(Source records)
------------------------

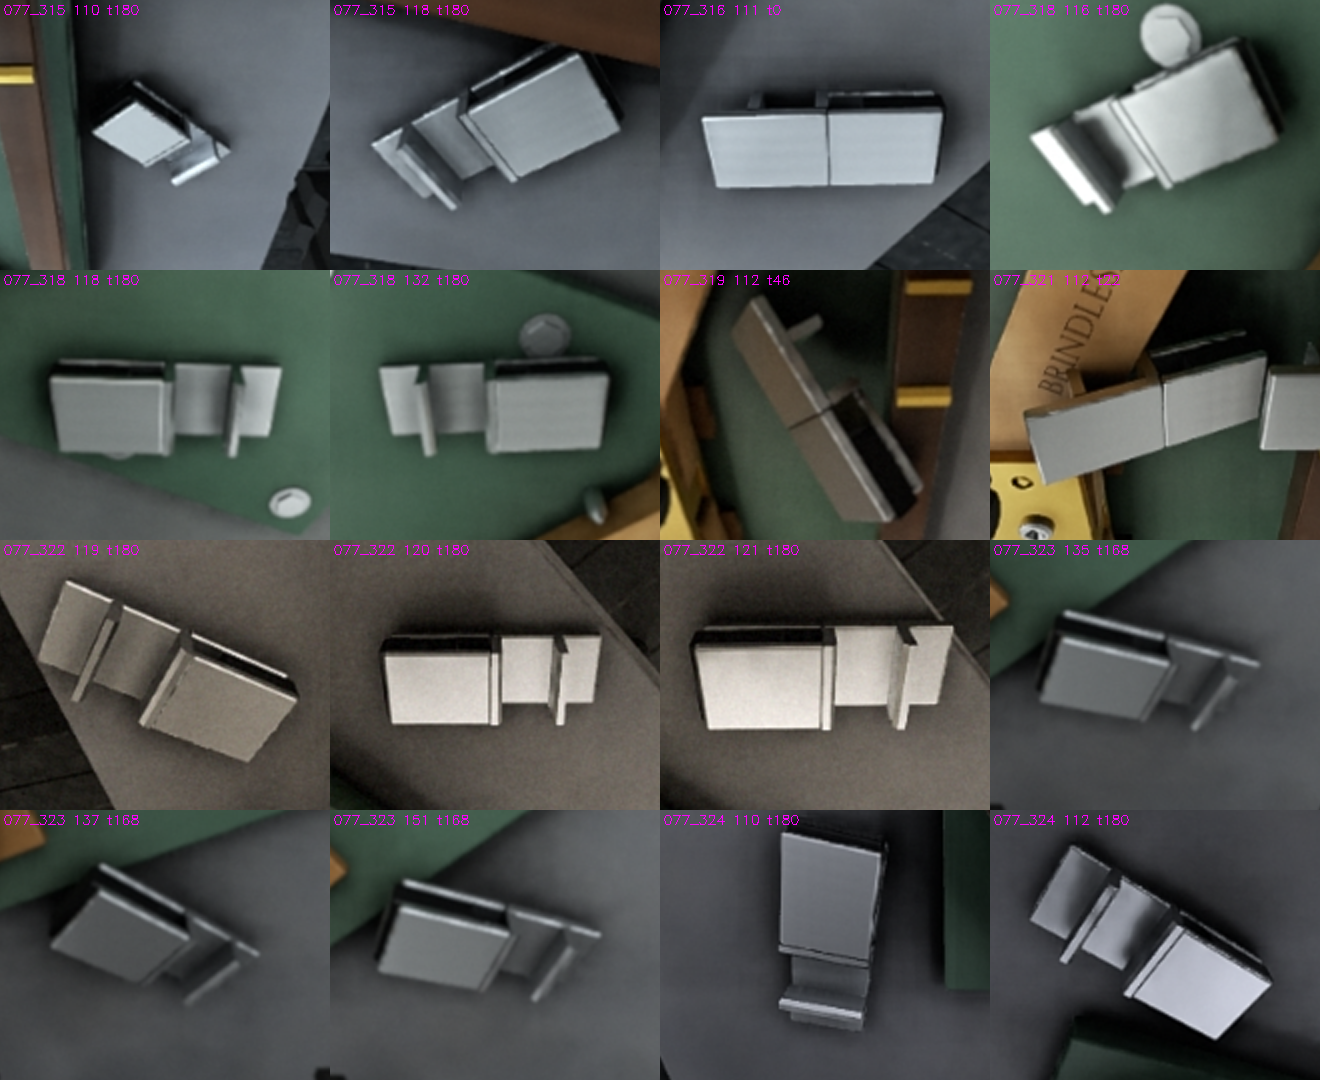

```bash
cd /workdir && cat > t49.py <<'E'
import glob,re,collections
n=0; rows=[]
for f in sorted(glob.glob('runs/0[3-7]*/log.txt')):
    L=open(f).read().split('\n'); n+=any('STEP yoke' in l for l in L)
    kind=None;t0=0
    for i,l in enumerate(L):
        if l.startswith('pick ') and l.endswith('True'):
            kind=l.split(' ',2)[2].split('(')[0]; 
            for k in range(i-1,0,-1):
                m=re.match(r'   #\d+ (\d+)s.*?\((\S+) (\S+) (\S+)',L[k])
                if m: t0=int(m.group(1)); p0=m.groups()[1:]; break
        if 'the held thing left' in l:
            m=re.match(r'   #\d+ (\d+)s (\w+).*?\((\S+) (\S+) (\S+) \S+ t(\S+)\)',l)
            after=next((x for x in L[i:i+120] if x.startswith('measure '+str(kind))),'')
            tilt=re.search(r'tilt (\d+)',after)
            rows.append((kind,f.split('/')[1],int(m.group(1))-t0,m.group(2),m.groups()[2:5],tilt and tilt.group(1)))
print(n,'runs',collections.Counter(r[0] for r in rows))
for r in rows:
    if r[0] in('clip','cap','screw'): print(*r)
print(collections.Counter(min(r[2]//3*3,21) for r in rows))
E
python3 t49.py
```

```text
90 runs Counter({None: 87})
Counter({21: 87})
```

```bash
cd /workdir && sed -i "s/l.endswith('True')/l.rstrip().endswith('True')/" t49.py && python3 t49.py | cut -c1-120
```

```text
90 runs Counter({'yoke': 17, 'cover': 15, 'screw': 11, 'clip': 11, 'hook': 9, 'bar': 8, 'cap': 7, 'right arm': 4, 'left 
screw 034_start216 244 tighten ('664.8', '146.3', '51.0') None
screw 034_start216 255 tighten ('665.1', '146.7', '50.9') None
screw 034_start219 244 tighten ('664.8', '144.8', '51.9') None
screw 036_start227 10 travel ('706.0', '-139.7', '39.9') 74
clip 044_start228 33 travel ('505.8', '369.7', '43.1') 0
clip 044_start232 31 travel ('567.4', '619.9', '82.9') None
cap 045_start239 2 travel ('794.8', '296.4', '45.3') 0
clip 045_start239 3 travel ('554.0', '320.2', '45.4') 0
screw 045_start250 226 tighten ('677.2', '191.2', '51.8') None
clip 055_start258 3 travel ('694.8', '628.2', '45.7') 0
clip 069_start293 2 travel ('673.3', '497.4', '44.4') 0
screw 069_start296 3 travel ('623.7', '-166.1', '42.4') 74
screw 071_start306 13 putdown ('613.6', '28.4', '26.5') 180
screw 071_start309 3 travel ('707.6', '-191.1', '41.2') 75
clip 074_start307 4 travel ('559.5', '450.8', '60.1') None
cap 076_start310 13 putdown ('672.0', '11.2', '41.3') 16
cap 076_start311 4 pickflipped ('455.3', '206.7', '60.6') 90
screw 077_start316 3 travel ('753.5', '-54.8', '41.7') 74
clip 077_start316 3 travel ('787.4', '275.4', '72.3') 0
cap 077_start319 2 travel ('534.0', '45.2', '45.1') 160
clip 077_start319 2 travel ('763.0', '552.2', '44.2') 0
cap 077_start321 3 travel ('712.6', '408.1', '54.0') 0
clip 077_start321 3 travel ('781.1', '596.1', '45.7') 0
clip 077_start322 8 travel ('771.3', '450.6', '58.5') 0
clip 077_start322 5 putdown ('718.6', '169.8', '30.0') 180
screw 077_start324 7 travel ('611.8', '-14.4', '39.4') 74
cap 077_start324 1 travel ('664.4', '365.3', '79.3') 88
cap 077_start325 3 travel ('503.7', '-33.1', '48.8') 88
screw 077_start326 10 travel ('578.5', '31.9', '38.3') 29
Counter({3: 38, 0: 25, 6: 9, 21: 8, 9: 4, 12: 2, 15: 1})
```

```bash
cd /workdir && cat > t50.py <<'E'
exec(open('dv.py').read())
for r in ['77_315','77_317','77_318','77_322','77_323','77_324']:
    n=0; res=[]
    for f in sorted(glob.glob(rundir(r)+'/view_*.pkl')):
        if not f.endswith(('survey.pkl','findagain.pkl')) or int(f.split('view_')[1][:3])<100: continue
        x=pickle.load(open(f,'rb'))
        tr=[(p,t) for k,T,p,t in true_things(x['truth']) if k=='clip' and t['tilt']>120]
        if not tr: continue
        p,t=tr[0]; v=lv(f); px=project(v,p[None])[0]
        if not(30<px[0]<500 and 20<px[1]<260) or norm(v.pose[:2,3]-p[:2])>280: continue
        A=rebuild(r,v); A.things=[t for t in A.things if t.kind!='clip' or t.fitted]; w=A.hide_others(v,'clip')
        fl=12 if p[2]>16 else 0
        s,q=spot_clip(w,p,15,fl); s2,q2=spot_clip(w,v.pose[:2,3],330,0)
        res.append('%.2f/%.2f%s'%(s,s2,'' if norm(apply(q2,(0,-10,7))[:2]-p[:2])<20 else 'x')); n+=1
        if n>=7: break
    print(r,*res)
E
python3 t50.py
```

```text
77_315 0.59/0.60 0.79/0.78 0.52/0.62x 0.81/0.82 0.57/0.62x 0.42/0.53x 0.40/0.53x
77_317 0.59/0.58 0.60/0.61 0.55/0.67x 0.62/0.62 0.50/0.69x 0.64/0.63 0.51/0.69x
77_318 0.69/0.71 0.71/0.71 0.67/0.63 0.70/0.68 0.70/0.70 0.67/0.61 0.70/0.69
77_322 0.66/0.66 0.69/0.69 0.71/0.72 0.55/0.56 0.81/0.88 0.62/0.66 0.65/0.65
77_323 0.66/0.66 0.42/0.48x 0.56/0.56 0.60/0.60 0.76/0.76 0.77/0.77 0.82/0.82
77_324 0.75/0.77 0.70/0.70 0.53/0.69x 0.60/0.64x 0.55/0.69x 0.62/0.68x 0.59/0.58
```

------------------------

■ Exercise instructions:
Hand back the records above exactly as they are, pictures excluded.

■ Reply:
```bash
cd /workdir && cat > t49.py <<'E'
import glob,re,collections
n=0; rows=[]
for f in sorted(glob.glob('runs/0[3-7]*/log.txt')):
    L=open(f).read().split('\n'); n+=any('STEP yoke' in l for l in L)
    kind=None;t0=0
    for i,l in enumerate(L):
        if l.startswith('pick ') and l.endswith('True'):
            kind=l.split(' ',2)[2].split('(')[0]; 
            for k in range(i-1,0,-1):
                m=re.match(r'   #\d+ (\d+)s.*?\((\S+) (\S+) (\S+)',L[k])
                if m: t0=int(m.group(1)); p0=m.groups()[1:]; break
        if 'the held thing left' in l:
            m=re.match(r'   #\d+ (\d+)s (\w+).*?\((\S+) (\S+) (\S+) \S+ t(\S+)\)',l)
            after=next((x for x in L[i:i+120] if x.startswith('measure '+str(kind))),'')
            tilt=re.search(r'tilt (\d+)',after)
            rows.append((kind,f.split('/')[1],int(m.group(1))-t0,m.group(2),m.groups()[2:5],tilt and tilt.group(1)))
print(n,'runs',collections.Counter(r[0] for r in rows))
for r in rows:
    if r[0] in('clip','cap','screw'): print(*r)
print(collections.Counter(min(r[2]//3*3,21) for r in rows))
E
python3 t49.py
```

```text
90 runs Counter({None: 87})
Counter({21: 87})
```

```bash
cd /workdir && sed -i "s/l.endswith('True')/l.rstrip().endswith('True')/" t49.py && python3 t49.py | cut -c1-120
```

```text
90 runs Counter({'yoke': 17, 'cover': 15, 'screw': 11, 'clip': 11, 'hook': 9, 'bar': 8, 'cap': 7, 'right arm': 4, 'left 
screw 034_start216 244 tighten ('664.8', '146.3', '51.0') None
screw 034_start216 255 tighten ('665.1', '146.7', '50.9') None
screw 034_start219 244 tighten ('664.8', '144.8', '51.9') None
screw 036_start227 10 travel ('706.0', '-139.7', '39.9') 74
clip 044_start228 33 travel ('505.8', '369.7', '43.1') 0
clip 044_start232 31 travel ('567.4', '619.9', '82.9') None
cap 045_start239 2 travel ('794.8', '296.4', '45.3') 0
clip 045_start239 3 travel ('554.0', '320.2', '45.4') 0
screw 045_start250 226 tighten ('677.2', '191.2', '51.8') None
clip 055_start258 3 travel ('694.8', '628.2', '45.7') 0
clip 069_start293 2 travel ('673.3', '497.4', '44.4') 0
screw 069_start296 3 travel ('623.7', '-166.1', '42.4') 74
screw 071_start306 13 putdown ('613.6', '28.4', '26.5') 180
screw 071_start309 3 travel ('707.6', '-191.1', '41.2') 75
clip 074_start307 4 travel ('559.5', '450.8', '60.1') None
cap 076_start310 13 putdown ('672.0', '11.2', '41.3') 16
cap 076_start311 4 pickflipped ('455.3', '206.7', '60.6') 90
screw 077_start316 3 travel ('753.5', '-54.8', '41.7') 74
clip 077_start316 3 travel ('787.4', '275.4', '72.3') 0
cap 077_start319 2 travel ('534.0', '45.2', '45.1') 160
clip 077_start319 2 travel ('763.0', '552.2', '44.2') 0
cap 077_start321 3 travel ('712.6', '408.1', '54.0') 0
clip 077_start321 3 travel ('781.1', '596.1', '45.7') 0
clip 077_start322 8 travel ('771.3', '450.6', '58.5') 0
clip 077_start322 5 putdown ('718.6', '169.8', '30.0') 180
screw 077_start324 7 travel ('611.8', '-14.4', '39.4') 74
cap 077_start324 1 travel ('664.4', '365.3', '79.3') 88
cap 077_start325 3 travel ('503.7', '-33.1', '48.8') 88
screw 077_start326 10 travel ('578.5', '31.9', '38.3') 29
Counter({3: 38, 0: 25, 6: 9, 21: 8, 9: 4, 12: 2, 15: 1})
```

```bash
cd /workdir && cat > t50.py <<'E'
exec(open('dv.py').read())
for r in ['77_315','77_317','77_318','77_322','77_323','77_324']:
    n=0; res=[]
    for f in sorted(glob.glob(rundir(r)+'/view_*.pkl')):
        if not f.endswith(('survey.pkl','findagain.pkl')) or int(f.split('view_')[1][:3])<100: continue
        x=pickle.load(open(f,'rb'))
        tr=[(p,t) for k,T,p,t in true_things(x['truth']) if k=='clip' and t['tilt']>120]
        if not tr: continue
        p,t=tr[0]; v=lv(f); px=project(v,p[None])[0]
        if not(30<px[0]<500 and 20<px[1]<260) or norm(v.pose[:2,3]-p[:2])>280: continue
        A=rebuild(r,v); A.things=[t for t in A.things if t.kind!='clip' or t.fitted]; w=A.hide_others(v,'clip')
        fl=12 if p[2]>16 else 0
        s,q=spot_clip(w,p,15,fl); s2,q2=spot_clip(w,v.pose[:2,3],330,0)
        res.append('%.2f/%.2f%s'%(s,s2,'' if norm(apply(q2,(0,-10,7))[:2]-p[:2])<20 else 'x')); n+=1
        if n>=7: break
    print(r,*res)
E
python3 t50.py
```

```text
77_315 0.59/0.60 0.79/0.78 0.52/0.62x 0.81/0.82 0.57/0.62x 0.42/0.53x 0.40/0.53x
77_317 0.59/0.58 0.60/0.61 0.55/0.67x 0.62/0.62 0.50/0.69x 0.64/0.63 0.51/0.69x
77_318 0.69/0.71 0.71/0.71 0.67/0.63 0.70/0.68 0.70/0.70 0.67/0.61 0.70/0.69
77_322 0.66/0.66 0.69/0.69 0.71/0.72 0.55/0.56 0.81/0.88 0.62/0.66 0.65/0.65
77_323 0.66/0.66 0.42/0.48x 0.56/0.56 0.60/0.60 0.76/0.76 0.77/0.77 0.82/0.82
77_324 0.75/0.77 0.70/0.70 0.53/0.69x 0.60/0.64x 0.55/0.69x 0.62/0.68x 0.59/0.58
```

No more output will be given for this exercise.